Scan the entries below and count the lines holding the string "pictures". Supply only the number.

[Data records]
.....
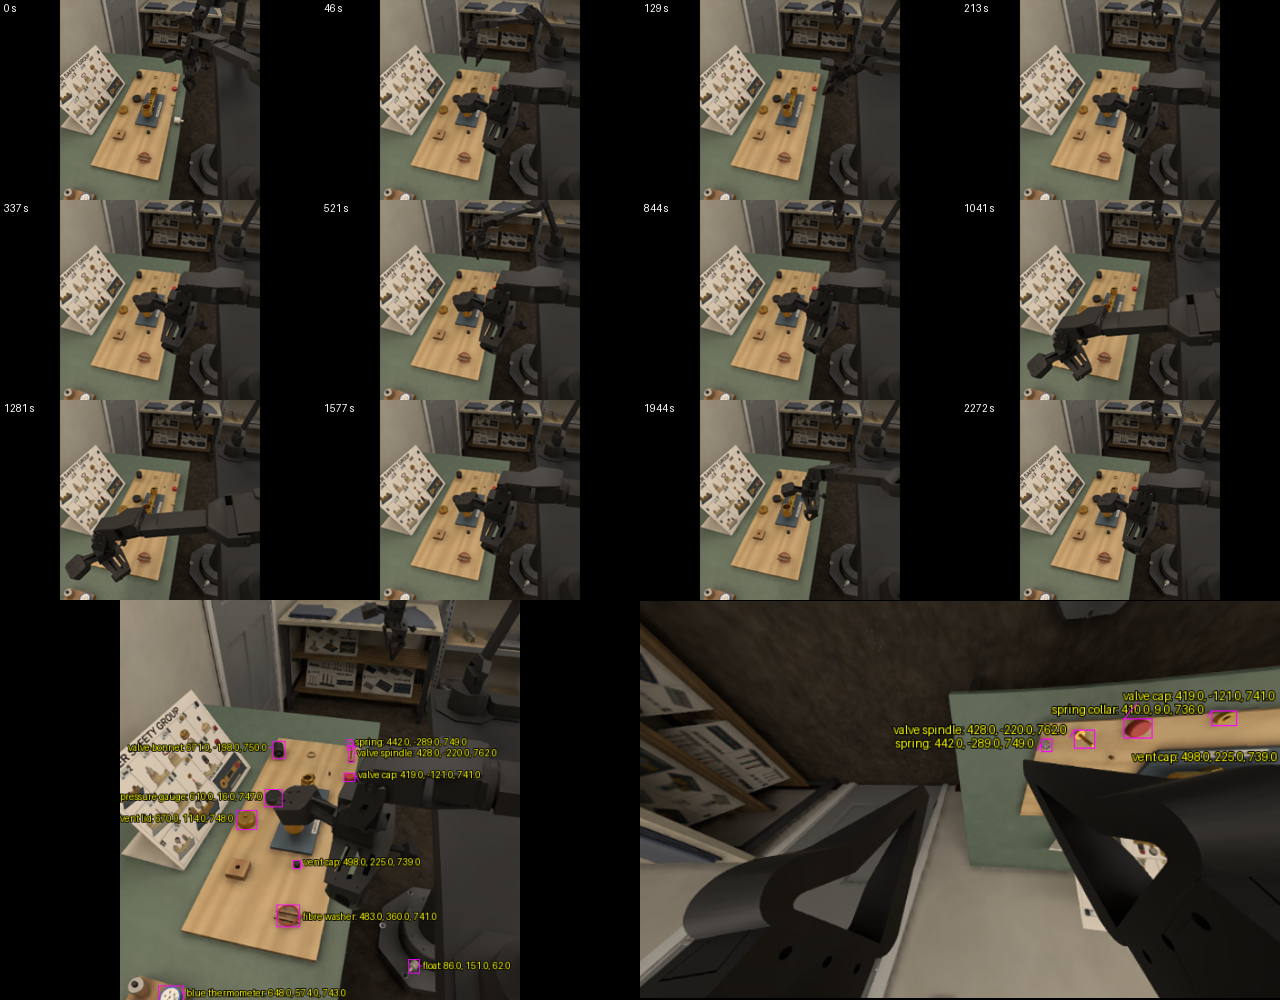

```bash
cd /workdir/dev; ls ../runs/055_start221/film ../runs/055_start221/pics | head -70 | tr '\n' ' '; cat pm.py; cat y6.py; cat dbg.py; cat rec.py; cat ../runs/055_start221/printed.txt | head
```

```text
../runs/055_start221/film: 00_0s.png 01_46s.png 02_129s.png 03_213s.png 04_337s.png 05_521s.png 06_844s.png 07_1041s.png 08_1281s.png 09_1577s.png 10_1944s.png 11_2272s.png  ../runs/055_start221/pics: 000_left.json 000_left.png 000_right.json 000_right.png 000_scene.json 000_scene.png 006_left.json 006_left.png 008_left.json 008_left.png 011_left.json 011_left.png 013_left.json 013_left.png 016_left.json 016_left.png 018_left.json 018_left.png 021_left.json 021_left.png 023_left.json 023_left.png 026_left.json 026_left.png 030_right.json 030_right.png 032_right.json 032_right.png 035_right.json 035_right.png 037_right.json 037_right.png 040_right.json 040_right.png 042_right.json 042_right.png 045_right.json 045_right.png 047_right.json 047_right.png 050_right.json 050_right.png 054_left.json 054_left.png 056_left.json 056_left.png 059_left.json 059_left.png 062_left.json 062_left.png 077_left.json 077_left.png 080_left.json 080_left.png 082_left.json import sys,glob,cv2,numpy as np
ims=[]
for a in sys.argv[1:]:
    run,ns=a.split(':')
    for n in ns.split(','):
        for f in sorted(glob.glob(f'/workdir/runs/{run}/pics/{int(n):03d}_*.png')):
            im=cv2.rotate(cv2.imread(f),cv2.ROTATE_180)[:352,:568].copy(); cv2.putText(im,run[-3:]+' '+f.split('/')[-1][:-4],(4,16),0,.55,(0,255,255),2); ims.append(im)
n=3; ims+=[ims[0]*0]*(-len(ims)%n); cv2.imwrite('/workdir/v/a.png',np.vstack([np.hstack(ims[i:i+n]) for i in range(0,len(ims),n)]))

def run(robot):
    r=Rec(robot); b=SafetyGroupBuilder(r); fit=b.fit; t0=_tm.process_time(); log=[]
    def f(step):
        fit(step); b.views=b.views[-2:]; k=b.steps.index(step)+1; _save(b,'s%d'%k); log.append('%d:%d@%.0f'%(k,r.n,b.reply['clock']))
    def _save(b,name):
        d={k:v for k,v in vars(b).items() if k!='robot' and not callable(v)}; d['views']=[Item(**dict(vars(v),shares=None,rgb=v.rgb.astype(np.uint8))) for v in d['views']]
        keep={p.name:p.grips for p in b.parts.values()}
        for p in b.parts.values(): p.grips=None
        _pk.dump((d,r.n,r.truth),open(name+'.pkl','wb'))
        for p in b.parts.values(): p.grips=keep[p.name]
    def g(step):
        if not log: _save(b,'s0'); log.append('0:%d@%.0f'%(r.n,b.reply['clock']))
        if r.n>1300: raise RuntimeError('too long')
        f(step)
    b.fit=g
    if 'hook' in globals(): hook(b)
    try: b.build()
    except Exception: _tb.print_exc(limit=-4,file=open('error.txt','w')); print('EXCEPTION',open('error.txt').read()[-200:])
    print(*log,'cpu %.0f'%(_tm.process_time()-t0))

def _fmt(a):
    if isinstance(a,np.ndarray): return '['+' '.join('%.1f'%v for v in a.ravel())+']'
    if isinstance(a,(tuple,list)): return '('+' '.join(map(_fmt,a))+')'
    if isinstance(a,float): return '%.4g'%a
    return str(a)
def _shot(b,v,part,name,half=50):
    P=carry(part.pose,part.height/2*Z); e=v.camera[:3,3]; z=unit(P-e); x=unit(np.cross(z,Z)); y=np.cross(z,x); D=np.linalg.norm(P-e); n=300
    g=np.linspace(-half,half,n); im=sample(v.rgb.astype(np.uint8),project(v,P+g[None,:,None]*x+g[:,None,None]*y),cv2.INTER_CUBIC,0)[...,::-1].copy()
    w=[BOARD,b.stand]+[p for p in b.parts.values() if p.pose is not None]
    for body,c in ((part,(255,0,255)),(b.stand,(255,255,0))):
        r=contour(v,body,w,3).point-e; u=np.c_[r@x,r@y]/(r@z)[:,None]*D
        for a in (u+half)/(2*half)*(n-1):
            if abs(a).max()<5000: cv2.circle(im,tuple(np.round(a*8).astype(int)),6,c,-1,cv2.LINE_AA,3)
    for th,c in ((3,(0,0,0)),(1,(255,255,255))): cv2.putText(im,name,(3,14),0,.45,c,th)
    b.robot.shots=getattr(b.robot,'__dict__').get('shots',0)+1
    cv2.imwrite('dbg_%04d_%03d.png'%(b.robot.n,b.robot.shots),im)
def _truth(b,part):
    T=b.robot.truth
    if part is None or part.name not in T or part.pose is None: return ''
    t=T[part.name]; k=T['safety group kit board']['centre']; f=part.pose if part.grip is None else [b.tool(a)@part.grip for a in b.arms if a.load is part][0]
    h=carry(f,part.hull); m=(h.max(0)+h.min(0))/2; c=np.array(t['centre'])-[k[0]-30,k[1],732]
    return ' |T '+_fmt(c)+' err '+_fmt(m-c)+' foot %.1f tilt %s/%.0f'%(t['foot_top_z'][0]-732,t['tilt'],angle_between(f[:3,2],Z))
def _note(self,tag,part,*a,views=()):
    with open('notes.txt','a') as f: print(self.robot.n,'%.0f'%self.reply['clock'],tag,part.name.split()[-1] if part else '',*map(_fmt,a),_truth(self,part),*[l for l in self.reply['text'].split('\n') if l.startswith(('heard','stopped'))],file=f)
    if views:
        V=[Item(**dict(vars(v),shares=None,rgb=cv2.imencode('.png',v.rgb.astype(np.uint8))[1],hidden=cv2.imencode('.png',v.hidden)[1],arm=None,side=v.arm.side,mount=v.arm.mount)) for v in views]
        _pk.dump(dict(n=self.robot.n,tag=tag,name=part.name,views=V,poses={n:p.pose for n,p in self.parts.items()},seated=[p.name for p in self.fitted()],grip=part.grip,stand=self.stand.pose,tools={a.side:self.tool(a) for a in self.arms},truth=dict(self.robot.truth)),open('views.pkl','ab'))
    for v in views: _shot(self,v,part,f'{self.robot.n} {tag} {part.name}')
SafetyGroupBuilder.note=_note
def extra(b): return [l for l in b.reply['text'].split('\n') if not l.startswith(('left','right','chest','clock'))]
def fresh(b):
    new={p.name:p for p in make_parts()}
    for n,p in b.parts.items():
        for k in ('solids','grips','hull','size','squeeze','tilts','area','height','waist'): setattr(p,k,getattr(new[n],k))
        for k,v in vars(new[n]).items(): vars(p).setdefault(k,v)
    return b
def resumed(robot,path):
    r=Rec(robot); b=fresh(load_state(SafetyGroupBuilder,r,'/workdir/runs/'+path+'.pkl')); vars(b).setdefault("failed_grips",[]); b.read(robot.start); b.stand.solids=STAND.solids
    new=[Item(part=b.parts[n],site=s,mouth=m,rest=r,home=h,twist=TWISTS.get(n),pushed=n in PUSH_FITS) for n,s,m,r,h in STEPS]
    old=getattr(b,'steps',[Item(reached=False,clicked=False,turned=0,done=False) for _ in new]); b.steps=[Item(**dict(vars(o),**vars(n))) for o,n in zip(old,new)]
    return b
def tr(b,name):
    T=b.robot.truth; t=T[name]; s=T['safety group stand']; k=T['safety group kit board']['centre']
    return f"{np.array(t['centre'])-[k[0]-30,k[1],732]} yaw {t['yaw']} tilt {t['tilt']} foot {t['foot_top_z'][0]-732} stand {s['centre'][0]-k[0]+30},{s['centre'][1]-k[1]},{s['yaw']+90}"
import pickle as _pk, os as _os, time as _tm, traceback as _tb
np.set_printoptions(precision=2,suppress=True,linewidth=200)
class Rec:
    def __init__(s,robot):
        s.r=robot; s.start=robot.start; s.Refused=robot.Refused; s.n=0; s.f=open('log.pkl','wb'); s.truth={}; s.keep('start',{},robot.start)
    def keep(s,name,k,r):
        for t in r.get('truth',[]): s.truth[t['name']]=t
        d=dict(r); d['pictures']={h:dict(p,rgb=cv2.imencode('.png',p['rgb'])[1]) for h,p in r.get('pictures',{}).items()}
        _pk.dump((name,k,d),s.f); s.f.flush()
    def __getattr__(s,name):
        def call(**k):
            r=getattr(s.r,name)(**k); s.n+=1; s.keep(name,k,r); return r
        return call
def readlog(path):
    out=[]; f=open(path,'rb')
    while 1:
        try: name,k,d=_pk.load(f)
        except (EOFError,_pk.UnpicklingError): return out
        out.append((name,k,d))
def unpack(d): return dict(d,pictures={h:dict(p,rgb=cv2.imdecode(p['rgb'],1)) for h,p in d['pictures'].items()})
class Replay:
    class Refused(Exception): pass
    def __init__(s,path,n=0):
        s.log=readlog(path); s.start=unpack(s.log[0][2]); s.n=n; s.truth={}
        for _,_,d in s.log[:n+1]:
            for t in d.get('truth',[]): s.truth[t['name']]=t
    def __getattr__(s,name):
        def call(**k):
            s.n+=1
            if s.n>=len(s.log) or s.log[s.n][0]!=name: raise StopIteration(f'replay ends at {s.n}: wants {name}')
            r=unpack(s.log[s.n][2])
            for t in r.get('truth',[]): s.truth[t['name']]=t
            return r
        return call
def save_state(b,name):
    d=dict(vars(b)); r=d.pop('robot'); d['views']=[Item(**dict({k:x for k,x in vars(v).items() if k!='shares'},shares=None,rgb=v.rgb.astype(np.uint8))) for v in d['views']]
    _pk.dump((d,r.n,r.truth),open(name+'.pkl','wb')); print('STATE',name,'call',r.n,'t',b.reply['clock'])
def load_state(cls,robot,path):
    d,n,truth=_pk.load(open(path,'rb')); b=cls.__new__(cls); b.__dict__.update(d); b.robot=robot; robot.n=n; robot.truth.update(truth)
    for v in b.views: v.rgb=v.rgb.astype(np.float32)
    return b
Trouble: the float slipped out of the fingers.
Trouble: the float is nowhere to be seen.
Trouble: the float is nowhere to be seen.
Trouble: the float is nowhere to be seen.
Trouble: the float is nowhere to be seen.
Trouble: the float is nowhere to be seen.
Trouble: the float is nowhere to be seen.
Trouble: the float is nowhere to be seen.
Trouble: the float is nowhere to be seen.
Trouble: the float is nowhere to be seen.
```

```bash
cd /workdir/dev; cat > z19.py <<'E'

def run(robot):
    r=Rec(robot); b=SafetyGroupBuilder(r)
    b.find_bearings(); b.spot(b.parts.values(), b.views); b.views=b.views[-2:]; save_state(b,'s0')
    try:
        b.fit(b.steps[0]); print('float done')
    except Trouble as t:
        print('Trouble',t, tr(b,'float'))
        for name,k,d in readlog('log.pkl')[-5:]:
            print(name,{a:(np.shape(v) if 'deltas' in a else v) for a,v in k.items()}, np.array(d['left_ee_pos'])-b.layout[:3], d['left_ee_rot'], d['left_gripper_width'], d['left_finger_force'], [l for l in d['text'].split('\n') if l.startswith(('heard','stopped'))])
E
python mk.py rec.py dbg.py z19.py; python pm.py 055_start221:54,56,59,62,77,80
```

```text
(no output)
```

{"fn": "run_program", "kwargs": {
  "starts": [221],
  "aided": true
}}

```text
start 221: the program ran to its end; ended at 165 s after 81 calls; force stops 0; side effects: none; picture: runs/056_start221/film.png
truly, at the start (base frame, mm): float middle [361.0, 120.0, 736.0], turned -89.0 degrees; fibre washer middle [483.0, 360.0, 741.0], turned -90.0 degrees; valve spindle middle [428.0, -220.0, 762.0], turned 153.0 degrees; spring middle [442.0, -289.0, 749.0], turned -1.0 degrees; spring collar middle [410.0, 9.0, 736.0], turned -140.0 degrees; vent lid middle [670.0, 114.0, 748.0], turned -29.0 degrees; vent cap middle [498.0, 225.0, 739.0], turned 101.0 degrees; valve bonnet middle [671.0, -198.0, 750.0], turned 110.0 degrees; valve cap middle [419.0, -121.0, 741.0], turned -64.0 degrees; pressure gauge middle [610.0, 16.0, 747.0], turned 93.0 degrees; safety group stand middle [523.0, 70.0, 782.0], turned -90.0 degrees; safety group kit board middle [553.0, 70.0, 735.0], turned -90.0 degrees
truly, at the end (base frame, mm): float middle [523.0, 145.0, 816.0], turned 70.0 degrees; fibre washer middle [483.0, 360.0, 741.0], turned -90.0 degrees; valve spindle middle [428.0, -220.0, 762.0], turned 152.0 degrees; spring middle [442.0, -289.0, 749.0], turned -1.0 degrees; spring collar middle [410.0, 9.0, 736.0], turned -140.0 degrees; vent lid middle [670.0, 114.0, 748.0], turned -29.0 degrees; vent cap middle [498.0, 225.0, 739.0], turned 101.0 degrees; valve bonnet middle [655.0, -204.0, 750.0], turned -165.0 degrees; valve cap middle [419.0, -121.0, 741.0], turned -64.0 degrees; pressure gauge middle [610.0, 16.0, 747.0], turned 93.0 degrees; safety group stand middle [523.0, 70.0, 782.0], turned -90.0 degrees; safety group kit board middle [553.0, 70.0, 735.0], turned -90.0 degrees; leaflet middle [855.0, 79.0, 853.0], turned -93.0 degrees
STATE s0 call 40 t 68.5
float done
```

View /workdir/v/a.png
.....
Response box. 2